I have handed in my first OU assignment. I have to say I absolutely hated the first question - which involved writing in the voice of a child. I don't have children, or nieces or nephews in this country, or friends with small children. I've never taught children or worked with them. I grew up as the only child in a house in the middle of nowhere, miles away from the nearest other child, and I didn't exactly get to be a child much myself. All in all, writing as a child is not exactly the most obvious assignment for me.

When I was a child, I read voraciously (still do). That was one of the things that got me through being on my own, but it also meant I lived through books rather than real experience some of the time.
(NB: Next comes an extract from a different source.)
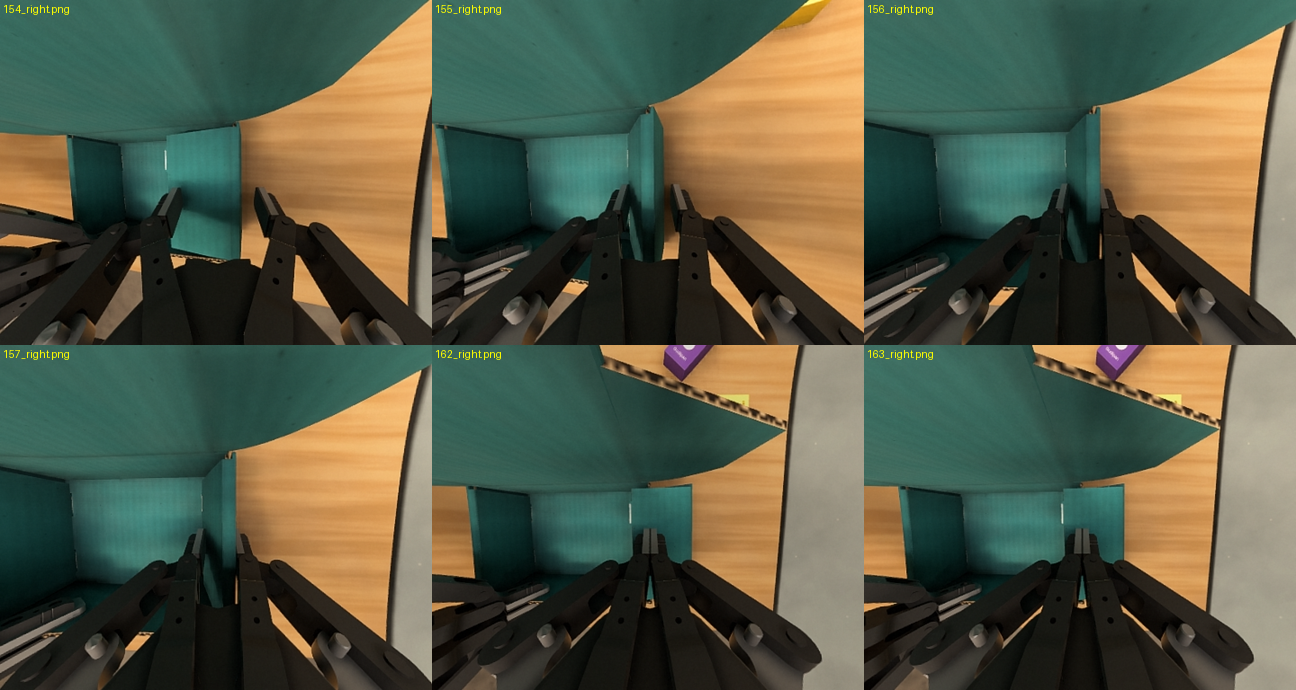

On the weekend writing course, a lot of people said they had 'always' written. Looking back on it, I guess that is true of me too, but I hadn't really thought about it that way. I wrote stories as a kid, and started a journal when I was about fifteen. That had to be kept hidden from family, and later partners, and for most of my twenties and thirties that was all I wrote. I would occasionally get an idea for a short story, and write it out longhand on file paper over a few days, then that would be it for a couple of years. It took several years of doing morning pages, on and off, before I started finding myself writing fiction.

Saturday 7 March 2009

First assignment

I am battling with my first eTMA for the OU course (electronic Tutor Marked Assignment in OU-speak). Yesterday I struggled valiantly with it by reading two novels completely unrelated to my chosen subject matter in one day instead of getting on with any writing as such. Today I opened up the files to find much what I expected - I have three five-hundred word pieces to write, and I already had a draft of the first one and nothing but ideas for the other two. I now have a painfully short draft for the second and too much for the third, but at least there is something there which I can build on.

Recently, writing has been coming quite naturally, but my only ideas have been for pieces of my own - patching further incidents into a novella-length thing I started a couple of months ago, mainly. Once again, I have a "compulsory assignment = block" problem. This didn't happen when I was away for the weekend, there, something would come up within a minute or two at most when the tutor announced the next question, even though there were ten or a dozen of these per day. I think the seriousness level is higher for me - only 3 lots of 500 words to showcase whatever skills I have.

Monday 2 March 2009

Weekend writing course

I'm back from my weekend in a country house writing. This means I have now shown some of my work to other people, IRL, and lived.

I had a great time, met a set of very interesting characters, and did writing exercises and talked about writing almost non-stop for a few days. There was a very gentle introduction to reading out our writing: starting with a few sentences about why we were on the course, followed by a selection of favourite words and then a paragraph using one of them.

I've belatedly 'remembered' (i.e. let myself remember) how I always thought I 'wanted to be a writer' from approximately two feet tall and then realised writers generally showed their writing to other people. So that was the end of that, then: I'd been bullied pretty much from the word go at various schools, and the last thing I would ever feel safe doing would be to give out extra-effective ammunition in the form of handwritten keys to my inner thoughts.

The discovery that I can actually do this was made in tandem with being reminded that other forms of writing exist, besides fiction, and the suggestion that I might like to try some of them. We'll see.

I did a couple of OU activity exercises in an insomniac 1 a.m. moment too, meaning I am only about 13 behind.